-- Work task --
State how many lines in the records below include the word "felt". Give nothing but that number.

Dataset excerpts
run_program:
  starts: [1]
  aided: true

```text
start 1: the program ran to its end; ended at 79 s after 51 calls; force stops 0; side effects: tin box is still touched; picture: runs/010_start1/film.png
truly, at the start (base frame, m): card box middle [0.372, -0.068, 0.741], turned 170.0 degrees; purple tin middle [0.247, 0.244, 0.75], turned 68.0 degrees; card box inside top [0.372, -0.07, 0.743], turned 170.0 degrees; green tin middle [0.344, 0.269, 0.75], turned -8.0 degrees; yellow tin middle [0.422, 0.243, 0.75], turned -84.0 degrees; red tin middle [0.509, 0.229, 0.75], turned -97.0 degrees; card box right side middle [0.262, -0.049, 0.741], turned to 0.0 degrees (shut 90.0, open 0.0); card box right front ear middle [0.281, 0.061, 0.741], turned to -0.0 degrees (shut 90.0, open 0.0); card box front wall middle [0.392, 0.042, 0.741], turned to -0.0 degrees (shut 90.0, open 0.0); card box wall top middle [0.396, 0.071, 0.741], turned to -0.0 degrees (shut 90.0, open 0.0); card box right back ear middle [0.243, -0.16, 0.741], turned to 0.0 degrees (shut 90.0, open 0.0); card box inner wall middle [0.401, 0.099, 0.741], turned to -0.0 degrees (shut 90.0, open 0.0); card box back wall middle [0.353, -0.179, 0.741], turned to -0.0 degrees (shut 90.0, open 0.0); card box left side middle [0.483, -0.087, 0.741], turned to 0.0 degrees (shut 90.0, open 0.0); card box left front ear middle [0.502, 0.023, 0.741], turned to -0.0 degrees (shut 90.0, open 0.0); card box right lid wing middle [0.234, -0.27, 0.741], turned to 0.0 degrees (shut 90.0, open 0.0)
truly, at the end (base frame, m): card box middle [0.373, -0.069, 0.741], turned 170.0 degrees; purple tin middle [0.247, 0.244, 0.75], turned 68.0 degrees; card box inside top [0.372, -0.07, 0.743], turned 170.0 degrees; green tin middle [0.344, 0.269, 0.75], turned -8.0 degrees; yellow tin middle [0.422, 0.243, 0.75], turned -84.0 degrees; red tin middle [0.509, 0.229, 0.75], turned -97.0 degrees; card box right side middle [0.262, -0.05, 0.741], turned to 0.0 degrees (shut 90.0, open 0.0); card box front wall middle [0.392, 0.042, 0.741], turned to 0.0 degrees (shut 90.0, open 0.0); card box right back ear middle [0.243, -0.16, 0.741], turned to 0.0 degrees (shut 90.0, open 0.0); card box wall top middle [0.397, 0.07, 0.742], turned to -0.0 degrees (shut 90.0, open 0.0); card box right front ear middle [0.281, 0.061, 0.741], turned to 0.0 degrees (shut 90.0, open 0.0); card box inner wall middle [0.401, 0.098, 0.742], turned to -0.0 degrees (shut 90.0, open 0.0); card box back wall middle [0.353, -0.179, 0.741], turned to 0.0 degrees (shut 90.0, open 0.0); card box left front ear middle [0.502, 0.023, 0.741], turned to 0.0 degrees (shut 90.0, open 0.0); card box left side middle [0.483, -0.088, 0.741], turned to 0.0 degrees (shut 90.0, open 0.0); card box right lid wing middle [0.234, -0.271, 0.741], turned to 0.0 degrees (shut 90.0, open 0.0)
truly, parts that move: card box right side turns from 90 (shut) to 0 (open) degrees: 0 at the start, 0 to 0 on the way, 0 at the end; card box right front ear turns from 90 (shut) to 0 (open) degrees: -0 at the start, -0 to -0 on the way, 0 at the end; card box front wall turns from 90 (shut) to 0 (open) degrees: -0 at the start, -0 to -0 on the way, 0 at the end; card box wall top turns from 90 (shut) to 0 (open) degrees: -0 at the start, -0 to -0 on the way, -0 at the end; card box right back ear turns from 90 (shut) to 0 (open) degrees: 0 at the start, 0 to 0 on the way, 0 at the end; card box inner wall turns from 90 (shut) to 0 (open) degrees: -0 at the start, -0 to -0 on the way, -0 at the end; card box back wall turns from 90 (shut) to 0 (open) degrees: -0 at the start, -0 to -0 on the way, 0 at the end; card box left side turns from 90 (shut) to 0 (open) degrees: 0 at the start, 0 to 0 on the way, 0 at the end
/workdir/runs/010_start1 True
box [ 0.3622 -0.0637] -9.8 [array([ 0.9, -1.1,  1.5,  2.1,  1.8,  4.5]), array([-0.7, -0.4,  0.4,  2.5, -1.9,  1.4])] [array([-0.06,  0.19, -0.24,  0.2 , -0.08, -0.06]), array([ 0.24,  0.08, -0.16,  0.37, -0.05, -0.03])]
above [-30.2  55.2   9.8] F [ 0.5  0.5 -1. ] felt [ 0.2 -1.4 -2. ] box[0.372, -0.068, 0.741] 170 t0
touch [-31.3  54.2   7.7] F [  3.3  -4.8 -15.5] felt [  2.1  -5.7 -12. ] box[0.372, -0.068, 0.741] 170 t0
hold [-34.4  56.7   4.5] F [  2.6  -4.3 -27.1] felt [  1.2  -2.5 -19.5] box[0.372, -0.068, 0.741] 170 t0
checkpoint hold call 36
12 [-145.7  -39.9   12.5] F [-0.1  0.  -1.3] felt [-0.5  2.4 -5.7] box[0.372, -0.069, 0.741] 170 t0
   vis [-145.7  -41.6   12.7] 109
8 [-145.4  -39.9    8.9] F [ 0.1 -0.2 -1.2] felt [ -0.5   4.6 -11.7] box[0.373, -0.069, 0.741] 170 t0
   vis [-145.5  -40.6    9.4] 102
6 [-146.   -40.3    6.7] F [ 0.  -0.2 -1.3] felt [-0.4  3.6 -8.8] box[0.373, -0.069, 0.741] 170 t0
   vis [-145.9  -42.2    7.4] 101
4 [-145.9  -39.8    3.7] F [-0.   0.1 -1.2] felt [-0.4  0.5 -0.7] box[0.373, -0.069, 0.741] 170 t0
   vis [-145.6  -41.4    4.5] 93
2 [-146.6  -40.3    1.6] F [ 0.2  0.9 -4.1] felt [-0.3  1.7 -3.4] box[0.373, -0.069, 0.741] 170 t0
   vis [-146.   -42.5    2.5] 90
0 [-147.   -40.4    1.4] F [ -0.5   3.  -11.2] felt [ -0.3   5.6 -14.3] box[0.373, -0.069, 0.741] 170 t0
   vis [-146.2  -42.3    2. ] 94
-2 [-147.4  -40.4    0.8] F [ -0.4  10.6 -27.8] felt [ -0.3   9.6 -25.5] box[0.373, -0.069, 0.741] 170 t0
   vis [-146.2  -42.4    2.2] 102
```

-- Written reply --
10